Originally written:    November 19, 1994

Frustration can be Debilitating

Frustration can be Debilitating

  • Frustration can be debilitating.
    • Debilitation can lead to hopelessness.
    • Hopelessness leads to despair.
    • Despairing can lead to inaction.
    • Inaction leads to frustration.
  • Decisions and actions lead to accomplishment.
    • Accomplishment leads to self-worth.
  • Thus the cycle of frustration is broken.

Originally written:  November 1, 1994

Ebb and Flow of Energy

Ebb and Flow to My Life Energy

I have detected an ebb and flow to my life energy.  There are days when it takes a significant  effort to maintain concentration, to complete a task, or just make a decision.  It seems these times are accompanied with a tiredness  of mind and spirit.   Then, there are days when everything is easy.   I can be super-charged with energy,  motivation, drive to carry out tasks and actually get them done.

After years of  monitoring my energy levels there seems to be a cycle.  Like a tide in the ocean, the ebb and flow governed by the moon, life’s energy is governed by some unseen force.  There is a regularity to the change of energy cycles.  There is a perpetual ebb and flow of life’s energy.

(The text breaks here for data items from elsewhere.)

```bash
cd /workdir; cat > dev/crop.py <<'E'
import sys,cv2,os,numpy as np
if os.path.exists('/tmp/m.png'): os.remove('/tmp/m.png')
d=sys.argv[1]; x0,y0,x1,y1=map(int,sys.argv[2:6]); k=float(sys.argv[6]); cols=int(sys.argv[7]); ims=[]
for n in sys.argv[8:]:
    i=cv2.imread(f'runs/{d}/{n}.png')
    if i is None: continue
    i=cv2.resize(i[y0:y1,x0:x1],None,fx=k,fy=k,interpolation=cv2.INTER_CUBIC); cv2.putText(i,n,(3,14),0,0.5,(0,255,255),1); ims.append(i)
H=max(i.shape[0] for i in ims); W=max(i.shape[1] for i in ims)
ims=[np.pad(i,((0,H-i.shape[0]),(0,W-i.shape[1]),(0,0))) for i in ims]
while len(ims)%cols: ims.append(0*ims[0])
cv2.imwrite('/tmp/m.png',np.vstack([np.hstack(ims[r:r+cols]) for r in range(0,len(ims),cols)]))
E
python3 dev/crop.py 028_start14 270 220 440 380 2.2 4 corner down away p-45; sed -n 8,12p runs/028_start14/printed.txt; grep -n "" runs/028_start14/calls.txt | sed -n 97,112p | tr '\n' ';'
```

Have you felt the same ebb and flow?   I believe each of us have this cycle.  The challenge is to take advantage of these changes.
Originally written:  October 29, 1994

Trouble Listening to You

Trouble listening to you.

I have trouble listening to others.  I have these thoughts that intrude and shut off my hearing.  I become self-absorbed in these thoughts.  These bandits steal my attention and my concentration.  They rob me of self-respect and the respect of others. 

No matter how hard I try to look into my friends eyes and block out all the  distractions,  the bandit jumps out from behind some of the words I hear to create a thought, a contemplation, a derivative of what I am hearing.   My ears shut off and I ruminate on the distraction.   Then, suddenly I see the eyes before me change in a subtle way and  recognize I was ambushed.

I feel  horribly embarrassed.  I struggle to catch up with the conversation to become knowledgeable enough to intelligently respond.    I have become very adept at giving a nod, a grunt, or “Hmm-mmm” indicating I have heard.  However, deep within the recess of my mind  I know I just got caught again.  I try to hide my embarrassment and confusion from getting to my eyes for all to see.   Yet, I know I was ambushed.

I mask my feelings in a studied concentration.  Oh, what an actor I have become.  Self-discipline, yes but more.   I need a marshall or sheriff to arrest those words that form in my mind before I get distracted.  I need to find a method to avoid being robbed of my attention. 

I have trouble listening.  I know others have similar problems.  I forgive my self and begin again avoid the bandit.